On Sunday 11 September 2016 I went to the fabulous surroundings of Cadogan Hall to see multi Grammy award winner Jimmy Webb – one of the most consistent and amazing songwriters of all time – who has topped the charts with hits across genres for the last five decades – pop, country and disco. Webb is relatively unknown to many, by name, but instantly recognisable through his partnership with Glen Campbell.
I was brought up listening to the songs of Glen Campbell, whom my dad often played on the radiogram (along with Tom Jones), and I have many of his albums! I also have several of Jimmy’s albums and have a wide appreciation of his repertoire and so this evening, a celebration of his songs with Campbell, was something I’d been looking forward to for quite some time – I couldn’t get tickets when he was here last year.
For nearly two hours, intentionally or not, Webb revealed himself through sometimes funny, sometimes poignant and always entertaining stories. After an introduction featuring Webb’s own version of Galveston, as it was originally written, rather than the “Piece of commercially viable material” it became under Campbell, the 70-year-old went right back to his musical roots, taking the audience on a journey through his life from growing up as a country boy in 1950’s rural Oklahoma to the day when, aged 14, he heard Glen Campbell’s ‘Turn Around, Look at Me’ on the radio and begged his father for a dollar and drove 22 miles to buy the record.
When he started writing songs, the teenage Webb prayed “To write a song as good as that and meet someone like Glen Campbell who can sing it.” He believes it was a “miracle” that within four years Campbell won a Grammy for his performance of Webb’s own ‘By the Time I Get to Phoenix’ before he had even met the man himself – Webb played this as a duet with a video backing track featuring Campbell.

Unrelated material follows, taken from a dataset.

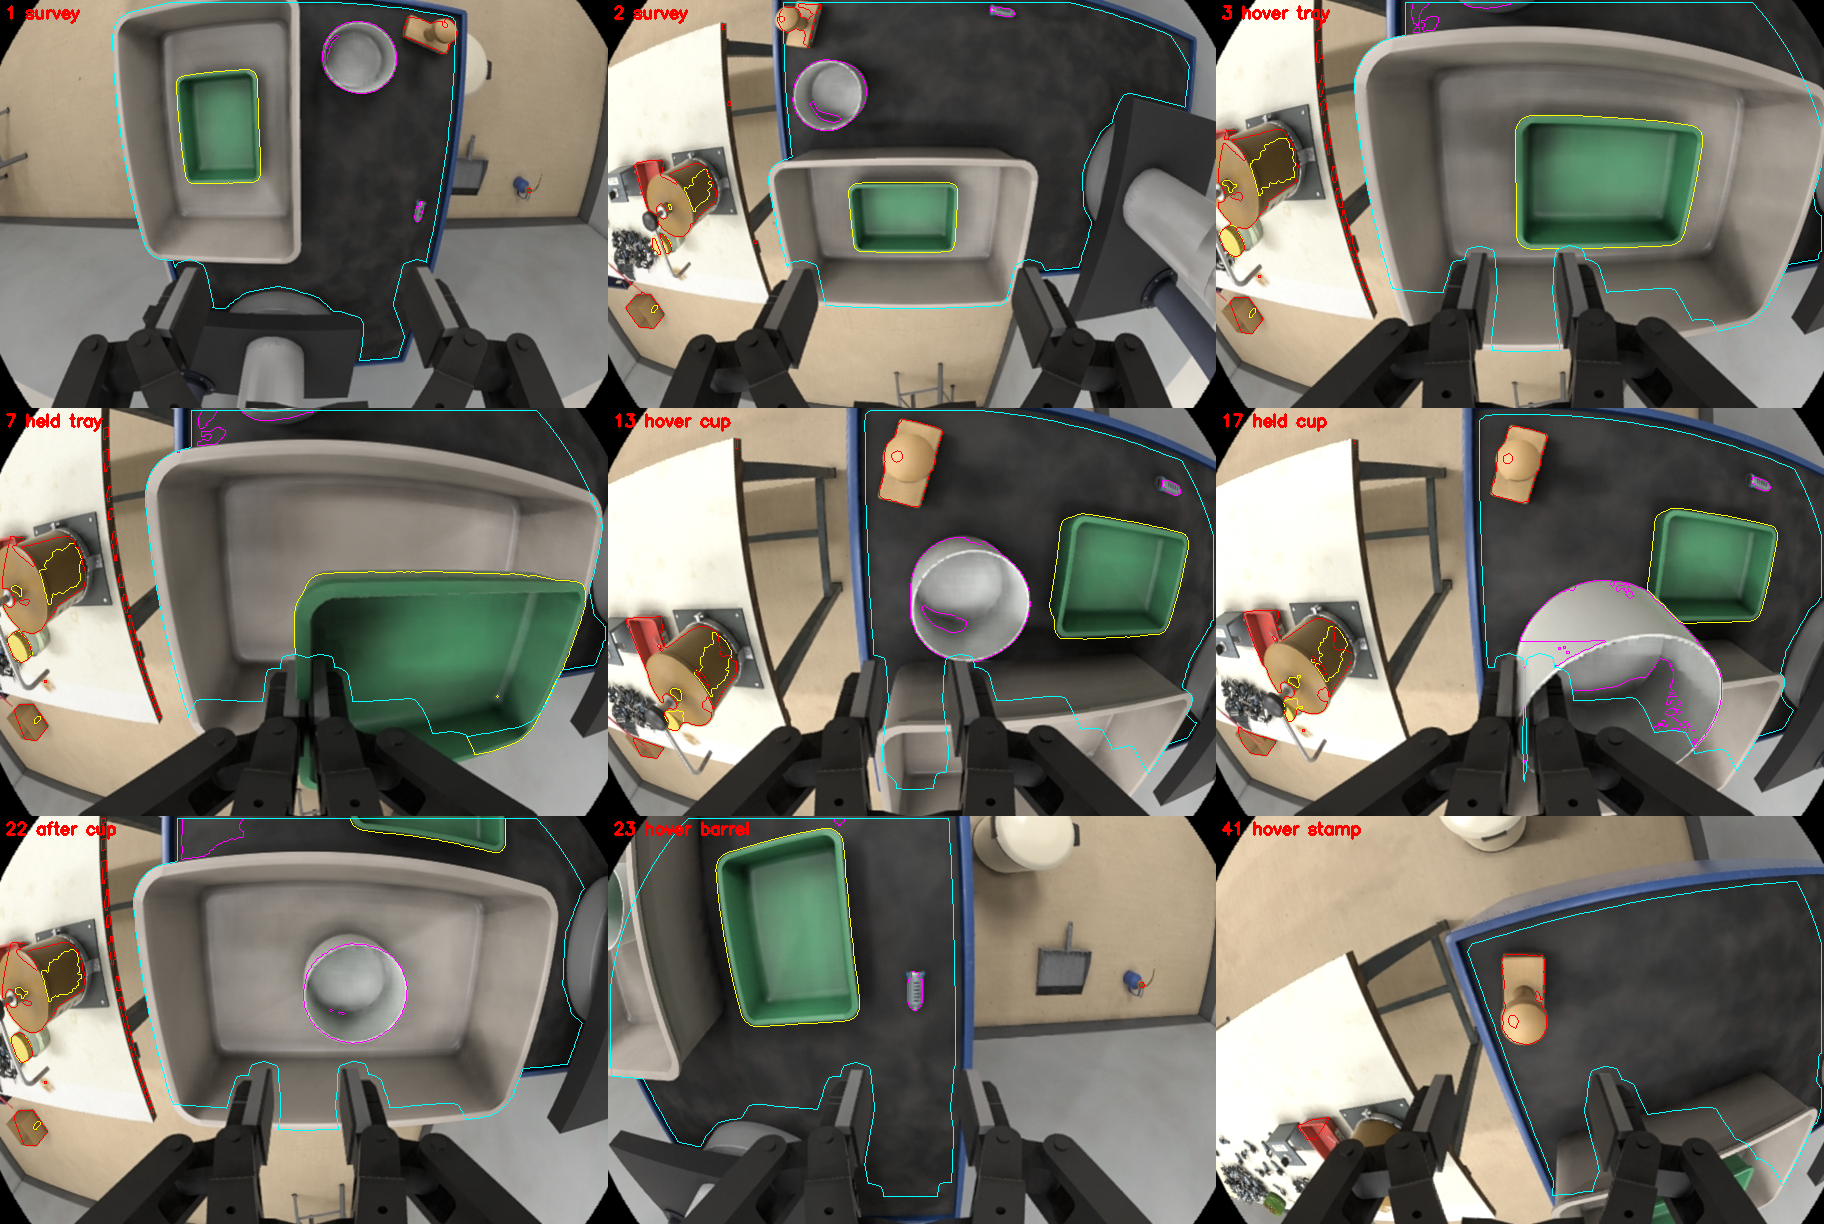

It was interesting to learn that Webb’s father was a Baptist Pastor and that he learnt his trade by playing in church every Sunday from a young age. They moved to California when he was 17, but his dad decided to move back to Oklahoma when his mother died. One of the songs Webb composed during that period was ‘Honey Come Back’ a song that Campbell covered to great success.
After being rejected by almost every record label, Webb found a home at Motown and then transferred to Soul City Records.
Keen to get the audience to understand the full scope of Campbell’s talent, Webb went into great detail about his achievement as a member of the legendary ‘Wrecking Crew’ that played on dozens of hit records in the second part of the sixties. Another on screen duet on ‘Wichita Lineman’ that Webb wrote at Campbell’s insistence (he wanted a follow-up town song to ‘By The Time I Get To Phoenix’) proved another highlight.
Webb performed his classics at a grand piano, and his voice couldn’t quite reach the highest notes, but that didn’t matter, his DNA is in all those songs. Webb told how a radio station in his home county threatened to stop playing the Fifth Dimension hit he wrote ‘Up, Up and Away’ thinking it was about drugs not balloons. Only when Webb’s father – a former US Marine turned Baptist Minister – marched on the building clutching “a .45 and a Bible” did they have a change of heart.
Another moving moment came when Webb talked about Campbell’s struggle with Alzheimer’s. He revealed that during Campbell’s farewell world tour in 2012 – knowing that he had Alzheimer’s and dependent on an auto-cue – the legendary country star accidentally sang Wichita Lineman twice whilst performing in Sydney and the crowd shouted “Sing it again!” (the Documentary about Glen’s last tour ‘I’ll Be Me’ is worth checking out on Sky Arts).
As the Seventies wore on, the two men’s fortunes were on the wane, but Webb concluded that he had been very fortunate that Campbell had so much faith in his material (the great man recorded more than eighty Webb compositions over the years). After another duet on ‘Postcard From Paris’ that Campbell recorded on his last studio album ‘See You There’ was followed by one of Webb’s most famous (and most hated as the man himself remembered) tracks ‘MacArthur Park’. One of Campbell’s favourite Webb songs, it usually enabled him to display his virtuoso guitar skills that we were able to witness thanks to a clip from the eighties cleverly inserted in the song by Webb. After a standing ovation, an emotional rendition of ‘Time Flies’ concluded the show while pictures of Webb and Campbell played in the background.
The Glen Campbell tribute was only organised by Webb because Glen, now in the final stages of Alzheimer’s, is no longer able to perform. Webb wanted to highlight his belief that Glen is one of the greatest entertainers of all time. Few would argue with that accolade.